‘Smart’ Headlights Could Make Roads Safer
Thanks to research by a team at Carnegie Mellon University’s Robotics Institute, drivers will one day be able to see better when driving at night in rainstorms and snowstorms, which could prevent many accidents. The team, led by Srinivasa G. Narasimhan, associate professor of Robotics, has created a “smart headlight” system that continuously redirects light to shine between the raindrops.
As Nancy Owano writes for Phys.org, typically in low-light conditions, to see the road, drivers rely mostly on headlights, but those same headlights reduce visibility when their light is reﬂected off the drops of precipitation back to the driver.

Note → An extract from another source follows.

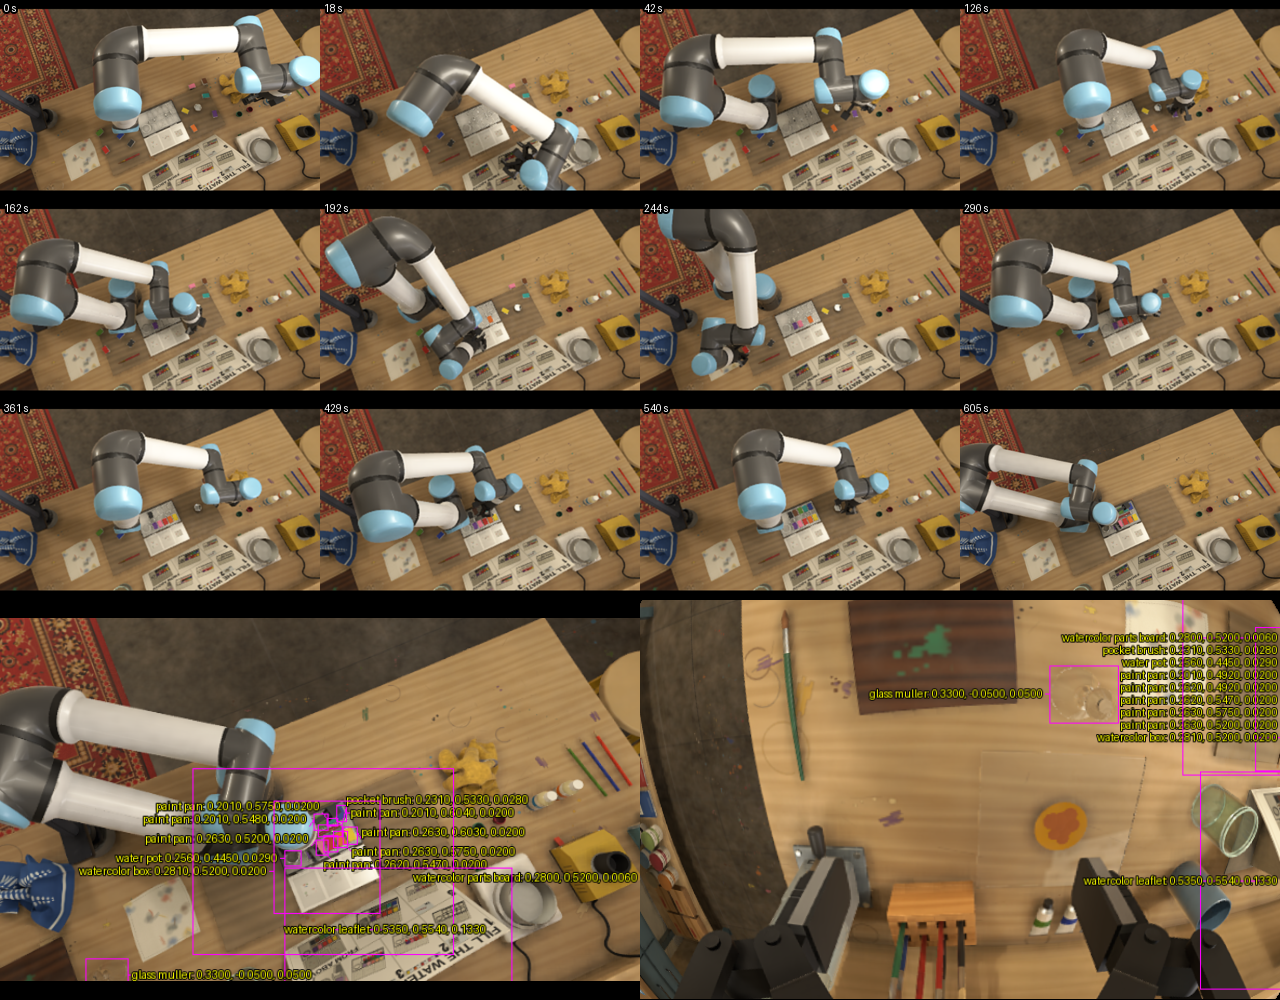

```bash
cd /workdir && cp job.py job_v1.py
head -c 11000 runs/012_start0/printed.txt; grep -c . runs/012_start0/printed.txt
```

Standard headlights make raindrops and snowflakes appear as bright flickering streaks.
Or, as Christopher MacManus puts it for CNET’s Crave (a blog about “gorgeous gadgets and other crave-worthy stuff”): “Driving around in a snowstorm or heavy rain often feels similar to the hyperspace travel effect seen in the various ‘Star Wars’ movies, which can distract even the most seasoned driver (unless you can make the Kessel Run in 12 parsecs).”
But, unlike humans, high-speed cameras see precipitation as “sparsely spaced, discrete drops,” which, Narasimhan said, leaves plenty of space between the drops for light to be distributed, as long as the system can respond rapidly, McManus reports.
As Owano writes, the prototype smart headlights work so that the lights shine around, rather than on, the drops. “If you’re driving in a thunderstorm, the smart headlights will make it seem like it’s a drizzle,” Narasimhan said in a Carnegie Mellon press release.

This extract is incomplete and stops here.